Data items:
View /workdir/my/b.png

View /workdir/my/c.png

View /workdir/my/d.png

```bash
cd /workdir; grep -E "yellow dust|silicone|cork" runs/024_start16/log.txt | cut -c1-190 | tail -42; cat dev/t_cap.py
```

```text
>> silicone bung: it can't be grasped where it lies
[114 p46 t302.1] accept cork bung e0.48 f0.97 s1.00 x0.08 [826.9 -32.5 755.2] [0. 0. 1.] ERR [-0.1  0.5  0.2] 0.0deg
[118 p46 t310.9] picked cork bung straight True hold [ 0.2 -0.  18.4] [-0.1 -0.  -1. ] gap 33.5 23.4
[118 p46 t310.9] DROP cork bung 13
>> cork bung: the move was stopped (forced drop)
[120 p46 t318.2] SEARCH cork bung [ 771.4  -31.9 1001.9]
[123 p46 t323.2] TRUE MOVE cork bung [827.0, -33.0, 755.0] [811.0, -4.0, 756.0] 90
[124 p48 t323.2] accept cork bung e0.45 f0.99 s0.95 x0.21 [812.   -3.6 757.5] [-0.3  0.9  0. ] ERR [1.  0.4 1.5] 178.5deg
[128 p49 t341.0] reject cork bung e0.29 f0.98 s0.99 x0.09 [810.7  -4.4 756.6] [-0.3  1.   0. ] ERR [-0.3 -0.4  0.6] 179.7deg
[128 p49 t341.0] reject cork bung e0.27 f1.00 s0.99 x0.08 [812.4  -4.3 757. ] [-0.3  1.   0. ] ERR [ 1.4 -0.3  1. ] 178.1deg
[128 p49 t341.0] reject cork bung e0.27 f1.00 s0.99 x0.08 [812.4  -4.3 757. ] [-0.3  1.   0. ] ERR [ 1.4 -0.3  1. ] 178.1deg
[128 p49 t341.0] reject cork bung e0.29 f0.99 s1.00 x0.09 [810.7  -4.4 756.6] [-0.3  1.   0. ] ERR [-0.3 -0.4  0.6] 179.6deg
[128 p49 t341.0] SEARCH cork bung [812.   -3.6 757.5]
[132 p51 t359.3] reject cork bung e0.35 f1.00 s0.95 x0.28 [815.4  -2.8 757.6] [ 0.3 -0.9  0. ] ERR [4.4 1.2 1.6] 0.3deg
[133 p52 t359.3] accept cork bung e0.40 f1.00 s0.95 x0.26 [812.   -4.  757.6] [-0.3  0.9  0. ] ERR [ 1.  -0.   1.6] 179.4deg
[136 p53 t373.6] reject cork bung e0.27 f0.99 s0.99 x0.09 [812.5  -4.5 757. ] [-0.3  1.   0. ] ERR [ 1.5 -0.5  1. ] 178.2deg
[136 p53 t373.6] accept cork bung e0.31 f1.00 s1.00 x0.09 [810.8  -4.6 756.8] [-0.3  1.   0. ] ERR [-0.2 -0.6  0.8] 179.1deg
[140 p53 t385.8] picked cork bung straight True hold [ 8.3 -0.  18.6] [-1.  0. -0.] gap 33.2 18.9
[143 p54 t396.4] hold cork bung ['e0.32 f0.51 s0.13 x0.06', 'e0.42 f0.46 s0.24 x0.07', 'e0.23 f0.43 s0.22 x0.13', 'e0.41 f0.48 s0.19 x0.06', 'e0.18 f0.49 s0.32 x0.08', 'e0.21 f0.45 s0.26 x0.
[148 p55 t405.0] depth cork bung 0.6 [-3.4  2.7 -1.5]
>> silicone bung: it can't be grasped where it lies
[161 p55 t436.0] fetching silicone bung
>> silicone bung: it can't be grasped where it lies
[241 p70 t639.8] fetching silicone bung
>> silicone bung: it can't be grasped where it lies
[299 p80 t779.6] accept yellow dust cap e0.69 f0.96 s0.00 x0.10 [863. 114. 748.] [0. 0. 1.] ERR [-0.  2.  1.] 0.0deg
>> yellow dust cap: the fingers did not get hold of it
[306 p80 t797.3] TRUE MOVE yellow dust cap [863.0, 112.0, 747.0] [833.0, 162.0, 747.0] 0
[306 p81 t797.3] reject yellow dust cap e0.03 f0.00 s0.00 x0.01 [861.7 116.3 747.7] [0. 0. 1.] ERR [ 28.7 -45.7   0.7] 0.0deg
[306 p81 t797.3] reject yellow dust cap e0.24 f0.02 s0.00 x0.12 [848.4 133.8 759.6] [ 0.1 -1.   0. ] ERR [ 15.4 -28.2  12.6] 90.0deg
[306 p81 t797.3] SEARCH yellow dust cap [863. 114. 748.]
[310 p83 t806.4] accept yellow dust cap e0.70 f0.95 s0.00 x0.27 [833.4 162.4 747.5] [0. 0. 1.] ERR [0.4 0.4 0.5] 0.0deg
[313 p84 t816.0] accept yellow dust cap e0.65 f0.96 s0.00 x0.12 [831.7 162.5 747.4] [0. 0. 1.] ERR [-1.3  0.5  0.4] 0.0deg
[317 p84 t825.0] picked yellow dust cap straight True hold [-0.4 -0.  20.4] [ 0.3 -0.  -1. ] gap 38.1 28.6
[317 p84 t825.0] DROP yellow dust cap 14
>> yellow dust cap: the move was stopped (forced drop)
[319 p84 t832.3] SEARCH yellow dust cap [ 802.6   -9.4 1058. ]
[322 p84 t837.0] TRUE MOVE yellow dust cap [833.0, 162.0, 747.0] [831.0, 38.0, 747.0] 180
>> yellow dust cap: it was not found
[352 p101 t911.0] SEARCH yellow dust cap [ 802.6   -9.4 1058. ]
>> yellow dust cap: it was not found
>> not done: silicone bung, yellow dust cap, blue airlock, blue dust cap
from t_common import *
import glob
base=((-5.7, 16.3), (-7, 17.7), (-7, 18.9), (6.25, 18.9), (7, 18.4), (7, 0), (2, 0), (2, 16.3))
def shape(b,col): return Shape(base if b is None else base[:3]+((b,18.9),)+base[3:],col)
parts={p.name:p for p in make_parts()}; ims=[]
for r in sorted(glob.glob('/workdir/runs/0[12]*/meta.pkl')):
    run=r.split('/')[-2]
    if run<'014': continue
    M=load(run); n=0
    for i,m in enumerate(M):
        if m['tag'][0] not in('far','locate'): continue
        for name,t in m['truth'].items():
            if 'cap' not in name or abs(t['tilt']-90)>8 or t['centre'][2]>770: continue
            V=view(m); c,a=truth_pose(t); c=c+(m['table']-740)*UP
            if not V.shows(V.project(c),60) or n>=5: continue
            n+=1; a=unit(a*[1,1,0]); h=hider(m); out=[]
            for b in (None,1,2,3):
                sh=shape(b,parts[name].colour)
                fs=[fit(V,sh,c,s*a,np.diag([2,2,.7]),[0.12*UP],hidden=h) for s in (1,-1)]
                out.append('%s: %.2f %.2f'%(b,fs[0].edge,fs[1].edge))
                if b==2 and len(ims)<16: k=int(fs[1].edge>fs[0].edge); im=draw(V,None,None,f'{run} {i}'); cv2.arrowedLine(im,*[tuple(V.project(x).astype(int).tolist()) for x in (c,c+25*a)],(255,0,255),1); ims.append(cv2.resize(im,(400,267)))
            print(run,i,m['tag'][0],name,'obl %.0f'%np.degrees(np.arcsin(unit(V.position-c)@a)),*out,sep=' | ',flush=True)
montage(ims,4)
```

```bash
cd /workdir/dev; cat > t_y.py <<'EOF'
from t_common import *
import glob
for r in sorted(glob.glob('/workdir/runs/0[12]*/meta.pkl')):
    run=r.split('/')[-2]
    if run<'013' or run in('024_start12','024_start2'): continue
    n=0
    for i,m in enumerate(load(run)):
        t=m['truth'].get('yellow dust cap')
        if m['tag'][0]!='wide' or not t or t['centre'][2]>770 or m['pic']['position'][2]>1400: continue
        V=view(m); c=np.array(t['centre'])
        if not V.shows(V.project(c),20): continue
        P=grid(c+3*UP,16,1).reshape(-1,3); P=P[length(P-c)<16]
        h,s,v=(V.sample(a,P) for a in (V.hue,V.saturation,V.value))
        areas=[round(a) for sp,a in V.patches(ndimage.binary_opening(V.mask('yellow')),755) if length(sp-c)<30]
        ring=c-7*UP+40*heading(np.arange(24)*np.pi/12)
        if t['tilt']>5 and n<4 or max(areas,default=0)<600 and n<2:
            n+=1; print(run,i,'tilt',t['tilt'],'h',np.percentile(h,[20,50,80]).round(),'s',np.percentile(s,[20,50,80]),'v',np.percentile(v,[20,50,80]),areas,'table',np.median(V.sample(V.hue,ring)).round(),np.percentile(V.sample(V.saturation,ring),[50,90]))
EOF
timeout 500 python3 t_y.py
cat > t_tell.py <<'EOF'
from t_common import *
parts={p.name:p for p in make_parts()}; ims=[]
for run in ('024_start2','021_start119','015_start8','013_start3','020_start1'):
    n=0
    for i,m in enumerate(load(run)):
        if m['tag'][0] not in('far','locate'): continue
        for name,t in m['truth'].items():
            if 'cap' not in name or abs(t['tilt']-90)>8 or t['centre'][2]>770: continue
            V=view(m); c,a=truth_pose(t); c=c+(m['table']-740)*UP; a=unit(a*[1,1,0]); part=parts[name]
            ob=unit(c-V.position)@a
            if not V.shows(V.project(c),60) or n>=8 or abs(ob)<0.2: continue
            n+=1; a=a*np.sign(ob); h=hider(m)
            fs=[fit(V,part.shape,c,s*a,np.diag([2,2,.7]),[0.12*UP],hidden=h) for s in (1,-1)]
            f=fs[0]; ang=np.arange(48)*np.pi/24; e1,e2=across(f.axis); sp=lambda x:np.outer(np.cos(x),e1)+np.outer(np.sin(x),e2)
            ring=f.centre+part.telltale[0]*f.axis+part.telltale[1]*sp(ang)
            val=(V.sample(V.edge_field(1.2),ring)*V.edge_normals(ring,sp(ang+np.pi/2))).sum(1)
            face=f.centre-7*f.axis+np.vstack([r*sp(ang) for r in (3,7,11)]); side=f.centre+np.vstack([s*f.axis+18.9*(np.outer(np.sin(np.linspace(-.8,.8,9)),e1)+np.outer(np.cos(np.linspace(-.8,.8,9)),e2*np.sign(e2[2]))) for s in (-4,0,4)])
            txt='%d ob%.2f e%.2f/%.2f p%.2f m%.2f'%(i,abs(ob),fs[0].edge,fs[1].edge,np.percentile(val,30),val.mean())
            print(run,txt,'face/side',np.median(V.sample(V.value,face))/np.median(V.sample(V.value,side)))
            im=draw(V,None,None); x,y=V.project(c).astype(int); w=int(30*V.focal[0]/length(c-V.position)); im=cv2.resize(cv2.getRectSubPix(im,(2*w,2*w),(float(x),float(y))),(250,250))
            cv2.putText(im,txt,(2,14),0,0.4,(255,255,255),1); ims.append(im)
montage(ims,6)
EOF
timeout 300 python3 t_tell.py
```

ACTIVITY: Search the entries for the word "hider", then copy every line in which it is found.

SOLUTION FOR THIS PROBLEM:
            n+=1; a=unit(a*[1,1,0]); h=hider(m); out=[]
            n+=1; a=a*np.sign(ob); h=hider(m)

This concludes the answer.